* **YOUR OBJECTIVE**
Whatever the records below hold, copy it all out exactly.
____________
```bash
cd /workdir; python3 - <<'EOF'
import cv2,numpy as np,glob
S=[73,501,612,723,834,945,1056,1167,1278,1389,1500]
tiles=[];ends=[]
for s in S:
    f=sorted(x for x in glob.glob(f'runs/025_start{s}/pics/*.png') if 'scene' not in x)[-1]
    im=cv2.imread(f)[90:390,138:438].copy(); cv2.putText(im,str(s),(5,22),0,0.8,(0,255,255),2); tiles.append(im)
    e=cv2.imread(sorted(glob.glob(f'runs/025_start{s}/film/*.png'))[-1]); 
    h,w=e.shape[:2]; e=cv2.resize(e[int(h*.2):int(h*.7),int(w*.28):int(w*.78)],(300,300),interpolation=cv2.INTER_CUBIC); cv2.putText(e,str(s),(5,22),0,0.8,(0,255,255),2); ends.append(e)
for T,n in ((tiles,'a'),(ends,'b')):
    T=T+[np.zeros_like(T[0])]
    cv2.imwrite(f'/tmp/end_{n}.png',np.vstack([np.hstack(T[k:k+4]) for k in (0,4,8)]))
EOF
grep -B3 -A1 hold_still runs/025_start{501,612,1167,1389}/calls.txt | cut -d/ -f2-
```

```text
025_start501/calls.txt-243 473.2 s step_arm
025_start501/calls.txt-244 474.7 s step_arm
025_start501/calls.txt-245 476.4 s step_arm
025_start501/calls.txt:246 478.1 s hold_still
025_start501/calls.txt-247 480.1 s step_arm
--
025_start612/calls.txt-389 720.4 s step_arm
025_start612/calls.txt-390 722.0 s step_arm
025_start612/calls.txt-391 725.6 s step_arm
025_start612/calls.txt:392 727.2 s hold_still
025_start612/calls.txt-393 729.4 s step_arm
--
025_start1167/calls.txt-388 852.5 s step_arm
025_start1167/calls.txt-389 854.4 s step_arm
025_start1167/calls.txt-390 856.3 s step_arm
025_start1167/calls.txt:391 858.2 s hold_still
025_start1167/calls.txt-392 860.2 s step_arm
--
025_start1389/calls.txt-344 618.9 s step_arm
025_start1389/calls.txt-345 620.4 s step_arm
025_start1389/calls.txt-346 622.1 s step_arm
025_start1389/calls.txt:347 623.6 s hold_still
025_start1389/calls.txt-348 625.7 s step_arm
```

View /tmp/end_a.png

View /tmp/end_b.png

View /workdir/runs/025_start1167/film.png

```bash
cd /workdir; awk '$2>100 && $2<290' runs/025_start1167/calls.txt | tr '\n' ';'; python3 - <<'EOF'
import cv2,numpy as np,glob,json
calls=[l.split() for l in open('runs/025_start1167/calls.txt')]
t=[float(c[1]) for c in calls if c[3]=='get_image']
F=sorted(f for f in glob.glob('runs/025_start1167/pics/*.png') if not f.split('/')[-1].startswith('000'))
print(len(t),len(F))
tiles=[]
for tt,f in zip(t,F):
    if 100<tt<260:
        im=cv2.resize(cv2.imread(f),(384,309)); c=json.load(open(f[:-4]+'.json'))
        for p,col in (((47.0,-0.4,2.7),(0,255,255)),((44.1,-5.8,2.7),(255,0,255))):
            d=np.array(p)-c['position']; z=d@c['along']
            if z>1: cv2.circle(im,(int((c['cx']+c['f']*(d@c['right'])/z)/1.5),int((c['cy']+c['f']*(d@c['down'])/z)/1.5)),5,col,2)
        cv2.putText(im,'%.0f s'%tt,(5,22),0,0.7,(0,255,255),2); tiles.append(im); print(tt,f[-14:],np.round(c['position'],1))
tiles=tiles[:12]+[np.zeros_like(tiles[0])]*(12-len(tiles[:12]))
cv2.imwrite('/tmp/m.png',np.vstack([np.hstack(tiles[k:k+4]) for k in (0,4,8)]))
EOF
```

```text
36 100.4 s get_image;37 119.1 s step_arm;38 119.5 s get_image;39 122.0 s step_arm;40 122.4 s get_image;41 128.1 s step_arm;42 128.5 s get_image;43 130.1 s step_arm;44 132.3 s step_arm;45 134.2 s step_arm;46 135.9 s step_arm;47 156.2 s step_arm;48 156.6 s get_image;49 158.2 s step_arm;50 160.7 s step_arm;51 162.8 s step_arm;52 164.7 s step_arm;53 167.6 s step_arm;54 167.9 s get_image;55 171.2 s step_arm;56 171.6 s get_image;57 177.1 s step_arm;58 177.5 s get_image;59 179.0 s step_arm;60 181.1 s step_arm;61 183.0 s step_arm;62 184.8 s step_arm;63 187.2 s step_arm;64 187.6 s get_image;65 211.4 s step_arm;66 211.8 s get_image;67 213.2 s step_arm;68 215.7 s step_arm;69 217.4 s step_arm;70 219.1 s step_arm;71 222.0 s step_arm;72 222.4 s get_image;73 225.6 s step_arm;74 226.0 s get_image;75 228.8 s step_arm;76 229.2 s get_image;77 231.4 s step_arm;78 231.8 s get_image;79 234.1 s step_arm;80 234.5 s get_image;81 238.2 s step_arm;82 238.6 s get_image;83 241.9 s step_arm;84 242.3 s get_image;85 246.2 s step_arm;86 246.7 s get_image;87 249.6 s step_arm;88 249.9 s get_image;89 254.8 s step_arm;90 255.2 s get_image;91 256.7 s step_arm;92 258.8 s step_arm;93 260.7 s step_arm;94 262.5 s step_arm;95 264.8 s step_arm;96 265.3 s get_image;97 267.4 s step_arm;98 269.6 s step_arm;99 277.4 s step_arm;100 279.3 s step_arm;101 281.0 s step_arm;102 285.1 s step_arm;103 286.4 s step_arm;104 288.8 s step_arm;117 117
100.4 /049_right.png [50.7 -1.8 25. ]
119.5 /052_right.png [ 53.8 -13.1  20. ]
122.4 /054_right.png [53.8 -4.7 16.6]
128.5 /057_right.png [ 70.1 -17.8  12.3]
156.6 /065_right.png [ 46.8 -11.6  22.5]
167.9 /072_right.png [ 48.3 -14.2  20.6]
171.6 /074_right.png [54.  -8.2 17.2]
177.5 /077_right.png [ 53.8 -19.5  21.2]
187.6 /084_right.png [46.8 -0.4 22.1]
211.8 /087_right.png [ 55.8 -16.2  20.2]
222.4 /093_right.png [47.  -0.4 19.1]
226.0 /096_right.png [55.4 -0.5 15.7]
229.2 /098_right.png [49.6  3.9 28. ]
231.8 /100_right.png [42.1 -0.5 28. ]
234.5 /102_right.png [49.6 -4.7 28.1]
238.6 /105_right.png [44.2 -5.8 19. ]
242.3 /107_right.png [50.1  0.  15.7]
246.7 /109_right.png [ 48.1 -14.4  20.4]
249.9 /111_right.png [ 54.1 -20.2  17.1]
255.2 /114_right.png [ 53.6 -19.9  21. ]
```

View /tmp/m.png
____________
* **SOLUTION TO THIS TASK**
```bash
cd /workdir; python3 - <<'EOF'
import cv2,numpy as np,glob
S=[73,501,612,723,834,945,1056,1167,1278,1389,1500]
tiles=[];ends=[]
for s in S:
    f=sorted(x for x in glob.glob(f'runs/025_start{s}/pics/*.png') if 'scene' not in x)[-1]
    im=cv2.imread(f)[90:390,138:438].copy(); cv2.putText(im,str(s),(5,22),0,0.8,(0,255,255),2); tiles.append(im)
    e=cv2.imread(sorted(glob.glob(f'runs/025_start{s}/film/*.png'))[-1]); 
    h,w=e.shape[:2]; e=cv2.resize(e[int(h*.2):int(h*.7),int(w*.28):int(w*.78)],(300,300),interpolation=cv2.INTER_CUBIC); cv2.putText(e,str(s),(5,22),0,0.8,(0,255,255),2); ends.append(e)
for T,n in ((tiles,'a'),(ends,'b')):
    T=T+[np.zeros_like(T[0])]
    cv2.imwrite(f'/tmp/end_{n}.png',np.vstack([np.hstack(T[k:k+4]) for k in (0,4,8)]))
EOF
grep -B3 -A1 hold_still runs/025_start{501,612,1167,1389}/calls.txt | cut -d/ -f2-
```

```text
025_start501/calls.txt-243 473.2 s step_arm
025_start501/calls.txt-244 474.7 s step_arm
025_start501/calls.txt-245 476.4 s step_arm
025_start501/calls.txt:246 478.1 s hold_still
025_start501/calls.txt-247 480.1 s step_arm
--
025_start612/calls.txt-389 720.4 s step_arm
025_start612/calls.txt-390 722.0 s step_arm
025_start612/calls.txt-391 725.6 s step_arm
025_start612/calls.txt:392 727.2 s hold_still
025_start612/calls.txt-393 729.4 s step_arm
--
025_start1167/calls.txt-388 852.5 s step_arm
025_start1167/calls.txt-389 854.4 s step_arm
025_start1167/calls.txt-390 856.3 s step_arm
025_start1167/calls.txt:391 858.2 s hold_still
025_start1167/calls.txt-392 860.2 s step_arm
--
025_start1389/calls.txt-344 618.9 s step_arm
025_start1389/calls.txt-345 620.4 s step_arm
025_start1389/calls.txt-346 622.1 s step_arm
025_start1389/calls.txt:347 623.6 s hold_still
025_start1389/calls.txt-348 625.7 s step_arm
```

View /tmp/end_a.png

View /tmp/end_b.png

View /workdir/runs/025_start1167/film.png

```bash
cd /workdir; awk '$2>100 && $2<290' runs/025_start1167/calls.txt | tr '\n' ';'; python3 - <<'EOF'
import cv2,numpy as np,glob,json
calls=[l.split() for l in open('runs/025_start1167/calls.txt')]
t=[float(c[1]) for c in calls if c[3]=='get_image']
F=sorted(f for f in glob.glob('runs/025_start1167/pics/*.png') if not f.split('/')[-1].startswith('000'))
print(len(t),len(F))
tiles=[]
for tt,f in zip(t,F):
    if 100<tt<260:
        im=cv2.resize(cv2.imread(f),(384,309)); c=json.load(open(f[:-4]+'.json'))
        for p,col in (((47.0,-0.4,2.7),(0,255,255)),((44.1,-5.8,2.7),(255,0,255))):
            d=np.array(p)-c['position']; z=d@c['along']
            if z>1: cv2.circle(im,(int((c['cx']+c['f']*(d@c['right'])/z)/1.5),int((c['cy']+c['f']*(d@c['down'])/z)/1.5)),5,col,2)
        cv2.putText(im,'%.0f s'%tt,(5,22),0,0.7,(0,255,255),2); tiles.append(im); print(tt,f[-14:],np.round(c['position'],1))
tiles=tiles[:12]+[np.zeros_like(tiles[0])]*(12-len(tiles[:12]))
cv2.imwrite('/tmp/m.png',np.vstack([np.hstack(tiles[k:k+4]) for k in (0,4,8)]))
EOF
```

```text
36 100.4 s get_image;37 119.1 s step_arm;38 119.5 s get_image;39 122.0 s step_arm;40 122.4 s get_image;41 128.1 s step_arm;42 128.5 s get_image;43 130.1 s step_arm;44 132.3 s step_arm;45 134.2 s step_arm;46 135.9 s step_arm;47 156.2 s step_arm;48 156.6 s get_image;49 158.2 s step_arm;50 160.7 s step_arm;51 162.8 s step_arm;52 164.7 s step_arm;53 167.6 s step_arm;54 167.9 s get_image;55 171.2 s step_arm;56 171.6 s get_image;57 177.1 s step_arm;58 177.5 s get_image;59 179.0 s step_arm;60 181.1 s step_arm;61 183.0 s step_arm;62 184.8 s step_arm;63 187.2 s step_arm;64 187.6 s get_image;65 211.4 s step_arm;66 211.8 s get_image;67 213.2 s step_arm;68 215.7 s step_arm;69 217.4 s step_arm;70 219.1 s step_arm;71 222.0 s step_arm;72 222.4 s get_image;73 225.6 s step_arm;74 226.0 s get_image;75 228.8 s step_arm;76 229.2 s get_image;77 231.4 s step_arm;78 231.8 s get_image;79 234.1 s step_arm;80 234.5 s get_image;81 238.2 s step_arm;82 238.6 s get_image;83 241.9 s step_arm;84 242.3 s get_image;85 246.2 s step_arm;86 246.7 s get_image;87 249.6 s step_arm;88 249.9 s get_image;89 254.8 s step_arm;90 255.2 s get_image;91 256.7 s step_arm;92 258.8 s step_arm;93 260.7 s step_arm;94 262.5 s step_arm;95 264.8 s step_arm;96 265.3 s get_image;97 267.4 s step_arm;98 269.6 s step_arm;99 277.4 s step_arm;100 279.3 s step_arm;101 281.0 s step_arm;102 285.1 s step_arm;103 286.4 s step_arm;104 288.8 s step_arm;117 117
100.4 /049_right.png [50.7 -1.8 25. ]
119.5 /052_right.png [ 53.8 -13.1  20. ]
122.4 /054_right.png [53.8 -4.7 16.6]
128.5 /057_right.png [ 70.1 -17.8  12.3]
156.6 /065_right.png [ 46.8 -11.6  22.5]
167.9 /072_right.png [ 48.3 -14.2  20.6]
171.6 /074_right.png [54.  -8.2 17.2]
177.5 /077_right.png [ 53.8 -19.5  21.2]
187.6 /084_right.png [46.8 -0.4 22.1]
211.8 /087_right.png [ 55.8 -16.2  20.2]
222.4 /093_right.png [47.  -0.4 19.1]
226.0 /096_right.png [55.4 -0.5 15.7]
229.2 /098_right.png [49.6  3.9 28. ]
231.8 /100_right.png [42.1 -0.5 28. ]
234.5 /102_right.png [49.6 -4.7 28.1]
238.6 /105_right.png [44.2 -5.8 19. ]
242.3 /107_right.png [50.1  0.  15.7]
246.7 /109_right.png [ 48.1 -14.4  20.4]
249.9 /111_right.png [ 54.1 -20.2  17.1]
255.2 /114_right.png [ 53.6 -19.9  21. ]
```

View /tmp/m.png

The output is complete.